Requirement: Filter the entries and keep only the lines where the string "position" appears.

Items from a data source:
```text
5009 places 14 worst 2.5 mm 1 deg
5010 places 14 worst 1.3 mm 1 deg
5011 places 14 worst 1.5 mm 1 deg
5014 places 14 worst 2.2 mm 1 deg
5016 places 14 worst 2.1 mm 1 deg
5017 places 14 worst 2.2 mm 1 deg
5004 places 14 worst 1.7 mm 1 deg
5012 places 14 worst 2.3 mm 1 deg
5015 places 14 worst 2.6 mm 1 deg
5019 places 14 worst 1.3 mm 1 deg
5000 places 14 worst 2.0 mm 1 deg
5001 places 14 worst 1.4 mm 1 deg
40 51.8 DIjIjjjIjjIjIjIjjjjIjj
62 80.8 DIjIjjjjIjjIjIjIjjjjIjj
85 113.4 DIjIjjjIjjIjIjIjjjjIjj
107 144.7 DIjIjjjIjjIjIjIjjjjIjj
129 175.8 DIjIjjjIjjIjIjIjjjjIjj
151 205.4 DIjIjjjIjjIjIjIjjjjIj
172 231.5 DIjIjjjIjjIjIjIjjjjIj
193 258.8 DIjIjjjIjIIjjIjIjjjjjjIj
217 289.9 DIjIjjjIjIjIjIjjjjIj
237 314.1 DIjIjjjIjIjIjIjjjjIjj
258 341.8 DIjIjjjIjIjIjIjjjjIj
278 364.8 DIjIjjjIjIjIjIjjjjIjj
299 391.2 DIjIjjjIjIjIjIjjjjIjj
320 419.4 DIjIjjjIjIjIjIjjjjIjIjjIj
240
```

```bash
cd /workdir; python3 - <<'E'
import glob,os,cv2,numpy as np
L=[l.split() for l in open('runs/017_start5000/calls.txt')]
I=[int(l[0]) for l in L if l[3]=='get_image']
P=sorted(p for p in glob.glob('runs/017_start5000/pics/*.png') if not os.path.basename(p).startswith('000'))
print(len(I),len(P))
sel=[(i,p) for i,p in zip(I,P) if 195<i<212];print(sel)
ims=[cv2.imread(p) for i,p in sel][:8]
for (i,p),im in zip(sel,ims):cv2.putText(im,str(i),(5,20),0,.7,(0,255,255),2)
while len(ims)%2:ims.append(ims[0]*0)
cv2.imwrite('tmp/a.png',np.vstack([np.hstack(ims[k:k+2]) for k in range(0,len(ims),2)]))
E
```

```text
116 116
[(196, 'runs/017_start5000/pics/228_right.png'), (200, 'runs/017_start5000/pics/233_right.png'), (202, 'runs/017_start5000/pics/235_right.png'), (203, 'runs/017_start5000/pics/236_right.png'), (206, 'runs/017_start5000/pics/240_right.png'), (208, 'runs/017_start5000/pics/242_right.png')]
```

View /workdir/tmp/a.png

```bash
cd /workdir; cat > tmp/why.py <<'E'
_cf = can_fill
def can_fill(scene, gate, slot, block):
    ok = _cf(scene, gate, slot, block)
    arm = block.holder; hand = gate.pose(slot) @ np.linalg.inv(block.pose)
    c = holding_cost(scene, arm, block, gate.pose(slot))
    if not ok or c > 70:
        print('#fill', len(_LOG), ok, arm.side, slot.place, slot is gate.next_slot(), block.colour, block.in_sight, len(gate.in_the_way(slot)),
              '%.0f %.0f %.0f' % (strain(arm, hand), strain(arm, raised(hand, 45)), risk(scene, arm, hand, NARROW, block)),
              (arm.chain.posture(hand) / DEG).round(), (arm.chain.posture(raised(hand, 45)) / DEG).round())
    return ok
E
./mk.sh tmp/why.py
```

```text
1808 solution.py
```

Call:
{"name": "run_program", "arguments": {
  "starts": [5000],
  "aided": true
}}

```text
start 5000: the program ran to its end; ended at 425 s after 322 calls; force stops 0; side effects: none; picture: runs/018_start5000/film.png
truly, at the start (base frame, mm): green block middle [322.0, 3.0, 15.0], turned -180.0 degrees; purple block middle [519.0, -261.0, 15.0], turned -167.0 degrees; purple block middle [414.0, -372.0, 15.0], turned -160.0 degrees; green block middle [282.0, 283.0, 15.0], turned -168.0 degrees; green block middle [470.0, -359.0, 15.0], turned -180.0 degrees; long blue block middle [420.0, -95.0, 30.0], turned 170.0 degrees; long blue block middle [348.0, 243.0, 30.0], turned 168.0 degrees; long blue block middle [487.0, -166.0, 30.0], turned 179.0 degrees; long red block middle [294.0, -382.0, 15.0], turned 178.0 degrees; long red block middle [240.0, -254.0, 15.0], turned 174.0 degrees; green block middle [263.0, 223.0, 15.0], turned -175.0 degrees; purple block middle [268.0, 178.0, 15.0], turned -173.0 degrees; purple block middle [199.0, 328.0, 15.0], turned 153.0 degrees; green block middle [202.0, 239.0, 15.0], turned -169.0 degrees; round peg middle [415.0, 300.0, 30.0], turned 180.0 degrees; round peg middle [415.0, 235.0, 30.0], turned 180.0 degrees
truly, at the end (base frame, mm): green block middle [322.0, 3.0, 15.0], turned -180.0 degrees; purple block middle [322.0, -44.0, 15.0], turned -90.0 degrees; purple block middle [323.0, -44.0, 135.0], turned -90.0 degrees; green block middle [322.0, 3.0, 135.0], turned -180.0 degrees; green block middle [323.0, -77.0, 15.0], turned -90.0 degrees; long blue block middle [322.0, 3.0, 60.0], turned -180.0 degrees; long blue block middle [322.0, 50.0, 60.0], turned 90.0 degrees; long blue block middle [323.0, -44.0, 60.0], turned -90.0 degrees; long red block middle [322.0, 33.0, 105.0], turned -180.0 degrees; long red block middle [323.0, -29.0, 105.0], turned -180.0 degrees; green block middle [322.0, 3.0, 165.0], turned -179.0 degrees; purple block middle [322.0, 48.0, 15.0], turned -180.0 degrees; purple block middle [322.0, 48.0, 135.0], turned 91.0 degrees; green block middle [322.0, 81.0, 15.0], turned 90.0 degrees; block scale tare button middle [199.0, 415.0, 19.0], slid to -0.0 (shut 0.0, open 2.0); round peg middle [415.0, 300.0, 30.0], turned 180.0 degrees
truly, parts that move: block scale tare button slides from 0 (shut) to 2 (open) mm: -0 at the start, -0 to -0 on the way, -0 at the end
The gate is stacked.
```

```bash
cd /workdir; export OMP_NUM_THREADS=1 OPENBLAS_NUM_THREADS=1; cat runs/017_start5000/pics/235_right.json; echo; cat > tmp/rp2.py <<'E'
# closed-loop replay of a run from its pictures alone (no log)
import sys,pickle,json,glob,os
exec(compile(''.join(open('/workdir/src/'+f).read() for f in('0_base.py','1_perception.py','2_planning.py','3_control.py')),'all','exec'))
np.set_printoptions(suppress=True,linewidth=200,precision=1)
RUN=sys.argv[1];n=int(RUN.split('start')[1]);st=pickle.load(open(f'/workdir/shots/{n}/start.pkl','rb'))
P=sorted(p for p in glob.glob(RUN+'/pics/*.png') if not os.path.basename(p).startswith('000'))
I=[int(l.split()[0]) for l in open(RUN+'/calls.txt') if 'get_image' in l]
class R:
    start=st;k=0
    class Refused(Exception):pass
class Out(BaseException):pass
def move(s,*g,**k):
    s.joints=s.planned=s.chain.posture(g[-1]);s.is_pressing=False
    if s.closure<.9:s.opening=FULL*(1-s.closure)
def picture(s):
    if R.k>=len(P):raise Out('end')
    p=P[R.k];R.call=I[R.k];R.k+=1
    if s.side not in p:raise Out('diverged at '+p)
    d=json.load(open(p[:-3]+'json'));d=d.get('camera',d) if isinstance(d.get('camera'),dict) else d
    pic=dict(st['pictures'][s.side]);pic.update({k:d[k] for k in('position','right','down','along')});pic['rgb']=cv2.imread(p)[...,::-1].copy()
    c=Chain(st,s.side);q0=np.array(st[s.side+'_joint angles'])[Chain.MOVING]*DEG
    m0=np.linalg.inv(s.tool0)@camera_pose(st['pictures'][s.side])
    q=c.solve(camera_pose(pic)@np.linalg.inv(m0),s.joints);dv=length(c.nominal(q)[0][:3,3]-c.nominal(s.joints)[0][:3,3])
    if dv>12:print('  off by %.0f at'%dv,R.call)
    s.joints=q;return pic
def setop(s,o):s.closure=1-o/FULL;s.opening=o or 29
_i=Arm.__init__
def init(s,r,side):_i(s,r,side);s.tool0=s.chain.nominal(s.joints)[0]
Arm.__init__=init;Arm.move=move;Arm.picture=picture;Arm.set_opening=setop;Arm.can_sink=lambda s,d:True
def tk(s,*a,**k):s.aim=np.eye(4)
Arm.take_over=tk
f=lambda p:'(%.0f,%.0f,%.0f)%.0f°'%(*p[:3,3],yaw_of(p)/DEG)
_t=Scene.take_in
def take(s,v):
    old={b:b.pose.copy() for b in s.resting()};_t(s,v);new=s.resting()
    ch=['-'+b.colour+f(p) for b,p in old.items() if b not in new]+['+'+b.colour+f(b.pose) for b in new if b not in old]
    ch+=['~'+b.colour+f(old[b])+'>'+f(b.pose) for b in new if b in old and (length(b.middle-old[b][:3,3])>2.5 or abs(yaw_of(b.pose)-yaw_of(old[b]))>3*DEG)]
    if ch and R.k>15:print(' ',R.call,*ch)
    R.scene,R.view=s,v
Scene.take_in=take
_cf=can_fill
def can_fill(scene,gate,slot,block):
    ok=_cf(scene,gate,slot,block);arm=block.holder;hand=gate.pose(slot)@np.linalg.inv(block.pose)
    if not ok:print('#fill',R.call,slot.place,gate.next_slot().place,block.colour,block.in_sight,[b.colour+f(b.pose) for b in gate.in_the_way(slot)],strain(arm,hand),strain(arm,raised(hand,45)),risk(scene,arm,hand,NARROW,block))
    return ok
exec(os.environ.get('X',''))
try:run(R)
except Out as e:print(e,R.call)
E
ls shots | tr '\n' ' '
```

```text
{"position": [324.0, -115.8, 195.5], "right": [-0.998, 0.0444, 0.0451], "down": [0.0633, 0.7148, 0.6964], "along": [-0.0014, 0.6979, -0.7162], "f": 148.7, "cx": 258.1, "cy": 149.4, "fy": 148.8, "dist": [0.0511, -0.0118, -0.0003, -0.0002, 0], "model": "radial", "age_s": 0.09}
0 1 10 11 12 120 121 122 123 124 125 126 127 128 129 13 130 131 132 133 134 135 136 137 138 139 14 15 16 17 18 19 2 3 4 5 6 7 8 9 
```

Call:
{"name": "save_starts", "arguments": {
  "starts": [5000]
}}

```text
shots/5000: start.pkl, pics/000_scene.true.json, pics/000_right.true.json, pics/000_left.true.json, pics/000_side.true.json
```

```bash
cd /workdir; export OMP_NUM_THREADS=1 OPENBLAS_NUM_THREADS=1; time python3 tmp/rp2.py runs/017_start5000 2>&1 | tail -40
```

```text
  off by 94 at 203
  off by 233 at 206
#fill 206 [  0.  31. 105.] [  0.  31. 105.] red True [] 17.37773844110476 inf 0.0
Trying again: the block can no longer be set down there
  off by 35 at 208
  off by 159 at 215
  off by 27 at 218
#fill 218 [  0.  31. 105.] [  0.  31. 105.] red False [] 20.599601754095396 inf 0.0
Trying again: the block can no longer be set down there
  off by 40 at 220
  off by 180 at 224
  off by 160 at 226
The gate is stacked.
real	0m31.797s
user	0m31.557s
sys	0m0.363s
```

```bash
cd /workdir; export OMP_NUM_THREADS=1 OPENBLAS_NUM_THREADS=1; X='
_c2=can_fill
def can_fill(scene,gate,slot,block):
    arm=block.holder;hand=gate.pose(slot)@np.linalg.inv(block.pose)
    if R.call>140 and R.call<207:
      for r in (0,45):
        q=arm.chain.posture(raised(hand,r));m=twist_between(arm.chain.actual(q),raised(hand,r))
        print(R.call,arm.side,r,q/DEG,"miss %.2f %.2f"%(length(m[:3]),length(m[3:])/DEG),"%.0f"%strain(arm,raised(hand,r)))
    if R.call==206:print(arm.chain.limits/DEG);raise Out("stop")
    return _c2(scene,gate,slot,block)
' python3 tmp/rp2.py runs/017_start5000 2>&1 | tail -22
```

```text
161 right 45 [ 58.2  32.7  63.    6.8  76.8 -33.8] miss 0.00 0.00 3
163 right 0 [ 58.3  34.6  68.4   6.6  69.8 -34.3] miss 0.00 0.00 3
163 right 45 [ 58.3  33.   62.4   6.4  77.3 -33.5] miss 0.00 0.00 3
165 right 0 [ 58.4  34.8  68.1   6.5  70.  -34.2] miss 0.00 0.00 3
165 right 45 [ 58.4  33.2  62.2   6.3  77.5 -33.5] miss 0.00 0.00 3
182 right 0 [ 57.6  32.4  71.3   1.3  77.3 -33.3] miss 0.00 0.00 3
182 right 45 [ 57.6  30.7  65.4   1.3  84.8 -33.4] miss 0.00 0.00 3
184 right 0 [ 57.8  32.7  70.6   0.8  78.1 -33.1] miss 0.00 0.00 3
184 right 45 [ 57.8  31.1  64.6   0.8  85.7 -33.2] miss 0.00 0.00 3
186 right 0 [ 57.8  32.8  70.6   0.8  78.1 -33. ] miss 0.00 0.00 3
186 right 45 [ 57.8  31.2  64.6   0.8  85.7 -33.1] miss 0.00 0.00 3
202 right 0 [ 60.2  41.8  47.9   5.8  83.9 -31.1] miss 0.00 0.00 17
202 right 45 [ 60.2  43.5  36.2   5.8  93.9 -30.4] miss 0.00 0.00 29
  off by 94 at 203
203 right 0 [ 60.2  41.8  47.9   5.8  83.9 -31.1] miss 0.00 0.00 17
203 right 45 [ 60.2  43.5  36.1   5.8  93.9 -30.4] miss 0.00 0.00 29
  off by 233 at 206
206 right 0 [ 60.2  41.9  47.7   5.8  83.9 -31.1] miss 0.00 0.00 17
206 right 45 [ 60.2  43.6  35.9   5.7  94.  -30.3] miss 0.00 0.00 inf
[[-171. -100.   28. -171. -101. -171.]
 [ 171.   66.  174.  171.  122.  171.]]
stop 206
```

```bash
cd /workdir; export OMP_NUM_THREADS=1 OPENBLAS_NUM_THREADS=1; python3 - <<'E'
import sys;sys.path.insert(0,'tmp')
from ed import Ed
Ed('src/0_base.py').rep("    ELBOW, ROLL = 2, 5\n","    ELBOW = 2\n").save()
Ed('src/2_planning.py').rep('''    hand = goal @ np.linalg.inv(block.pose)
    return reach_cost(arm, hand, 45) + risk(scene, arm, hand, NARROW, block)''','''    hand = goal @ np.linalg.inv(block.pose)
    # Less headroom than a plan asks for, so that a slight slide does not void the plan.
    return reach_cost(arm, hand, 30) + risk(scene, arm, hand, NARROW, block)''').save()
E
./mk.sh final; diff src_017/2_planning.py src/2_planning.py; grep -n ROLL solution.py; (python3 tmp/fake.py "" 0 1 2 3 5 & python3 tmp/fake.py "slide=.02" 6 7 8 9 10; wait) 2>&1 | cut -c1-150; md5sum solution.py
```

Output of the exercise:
    pic=dict(st['pictures'][s.side]);pic.update({k:d[k] for k in('position','right','down','along')});pic['rgb']=cv2.imread(p)[...,::-1].copy()
{"position": [324.0, -115.8, 195.5], "right": [-0.998, 0.0444, 0.0451], "down": [0.0633, 0.7148, 0.6964], "along": [-0.0014, 0.6979, -0.7162], "f": 148.7, "cx": 258.1, "cy": 149.4, "fy": 148.8, "dist": [0.0511, -0.0118, -0.0003, -0.0002, 0], "model": "radial", "age_s": 0.09}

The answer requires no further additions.